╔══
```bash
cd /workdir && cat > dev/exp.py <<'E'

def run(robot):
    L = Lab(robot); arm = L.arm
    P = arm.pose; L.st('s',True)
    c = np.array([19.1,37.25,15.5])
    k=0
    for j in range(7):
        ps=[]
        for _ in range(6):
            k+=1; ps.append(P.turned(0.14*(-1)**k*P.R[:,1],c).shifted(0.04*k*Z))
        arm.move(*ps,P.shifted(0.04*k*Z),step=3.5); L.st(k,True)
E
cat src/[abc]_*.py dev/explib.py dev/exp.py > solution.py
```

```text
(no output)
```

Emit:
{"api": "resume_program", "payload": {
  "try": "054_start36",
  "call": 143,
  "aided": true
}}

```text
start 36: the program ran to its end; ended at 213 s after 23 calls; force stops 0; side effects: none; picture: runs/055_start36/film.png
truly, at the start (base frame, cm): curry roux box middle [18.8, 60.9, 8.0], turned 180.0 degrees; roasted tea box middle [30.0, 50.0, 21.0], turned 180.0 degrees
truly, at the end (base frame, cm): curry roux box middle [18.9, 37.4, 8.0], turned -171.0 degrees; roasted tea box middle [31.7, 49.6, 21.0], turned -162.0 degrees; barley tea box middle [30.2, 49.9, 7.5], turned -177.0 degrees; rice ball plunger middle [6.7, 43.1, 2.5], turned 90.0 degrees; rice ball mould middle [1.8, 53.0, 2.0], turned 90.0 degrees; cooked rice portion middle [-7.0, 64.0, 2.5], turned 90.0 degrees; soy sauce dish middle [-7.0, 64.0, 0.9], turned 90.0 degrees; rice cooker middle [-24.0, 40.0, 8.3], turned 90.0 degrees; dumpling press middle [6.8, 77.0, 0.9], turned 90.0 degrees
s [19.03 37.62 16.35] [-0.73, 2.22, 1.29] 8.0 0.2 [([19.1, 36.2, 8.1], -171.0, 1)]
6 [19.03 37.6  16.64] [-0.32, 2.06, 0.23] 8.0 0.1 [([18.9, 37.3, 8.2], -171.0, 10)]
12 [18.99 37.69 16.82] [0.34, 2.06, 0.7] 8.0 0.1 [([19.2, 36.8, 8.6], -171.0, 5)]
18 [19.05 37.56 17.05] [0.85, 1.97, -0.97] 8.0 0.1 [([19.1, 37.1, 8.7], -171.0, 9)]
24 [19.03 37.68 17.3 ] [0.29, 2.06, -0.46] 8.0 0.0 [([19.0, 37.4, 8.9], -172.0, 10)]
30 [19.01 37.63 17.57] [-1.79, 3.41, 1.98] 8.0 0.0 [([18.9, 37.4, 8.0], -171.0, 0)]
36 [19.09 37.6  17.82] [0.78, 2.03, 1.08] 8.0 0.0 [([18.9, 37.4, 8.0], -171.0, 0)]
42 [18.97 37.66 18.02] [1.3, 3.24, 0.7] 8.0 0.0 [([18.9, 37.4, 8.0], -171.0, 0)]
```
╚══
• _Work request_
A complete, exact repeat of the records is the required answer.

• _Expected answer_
```bash
cd /workdir && cat > dev/exp.py <<'E'

def run(robot):
    L = Lab(robot); arm = L.arm
    P = arm.pose; L.st('s',True)
    c = np.array([19.1,37.25,15.5])
    k=0
    for j in range(7):
        ps=[]
        for _ in range(6):
            k+=1; ps.append(P.turned(0.14*(-1)**k*P.R[:,1],c).shifted(0.04*k*Z))
        arm.move(*ps,P.shifted(0.04*k*Z),step=3.5); L.st(k,True)
E
cat src/[abc]_*.py dev/explib.py dev/exp.py > solution.py
```

```text
(no output)
```

Emit:
{"api": "resume_program", "payload": {
  "try": "054_start36",
  "call": 143,
  "aided": true
}}

```text
start 36: the program ran to its end; ended at 213 s after 23 calls; force stops 0; side effects: none; picture: runs/055_start36/film.png
truly, at the start (base frame, cm): curry roux box middle [18.8, 60.9, 8.0], turned 180.0 degrees; roasted tea box middle [30.0, 50.0, 21.0], turned 180.0 degrees
truly, at the end (base frame, cm): curry roux box middle [18.9, 37.4, 8.0], turned -171.0 degrees; roasted tea box middle [31.7, 49.6, 21.0], turned -162.0 degrees; barley tea box middle [30.2, 49.9, 7.5], turned -177.0 degrees; rice ball plunger middle [6.7, 43.1, 2.5], turned 90.0 degrees; rice ball mould middle [1.8, 53.0, 2.0], turned 90.0 degrees; cooked rice portion middle [-7.0, 64.0, 2.5], turned 90.0 degrees; soy sauce dish middle [-7.0, 64.0, 0.9], turned 90.0 degrees; rice cooker middle [-24.0, 40.0, 8.3], turned 90.0 degrees; dumpling press middle [6.8, 77.0, 0.9], turned 90.0 degrees
s [19.03 37.62 16.35] [-0.73, 2.22, 1.29] 8.0 0.2 [([19.1, 36.2, 8.1], -171.0, 1)]
6 [19.03 37.6  16.64] [-0.32, 2.06, 0.23] 8.0 0.1 [([18.9, 37.3, 8.2], -171.0, 10)]
12 [18.99 37.69 16.82] [0.34, 2.06, 0.7] 8.0 0.1 [([19.2, 36.8, 8.6], -171.0, 5)]
18 [19.05 37.56 17.05] [0.85, 1.97, -0.97] 8.0 0.1 [([19.1, 37.1, 8.7], -171.0, 9)]
24 [19.03 37.68 17.3 ] [0.29, 2.06, -0.46] 8.0 0.0 [([19.0, 37.4, 8.9], -172.0, 10)]
30 [19.01 37.63 17.57] [-1.79, 3.41, 1.98] 8.0 0.0 [([18.9, 37.4, 8.0], -171.0, 0)]
36 [19.09 37.6  17.82] [0.78, 2.03, 1.08] 8.0 0.0 [([18.9, 37.4, 8.0], -171.0, 0)]
42 [18.97 37.66 18.02] [1.3, 3.24, 0.7] 8.0 0.0 [([18.9, 37.4, 8.0], -171.0, 0)]
```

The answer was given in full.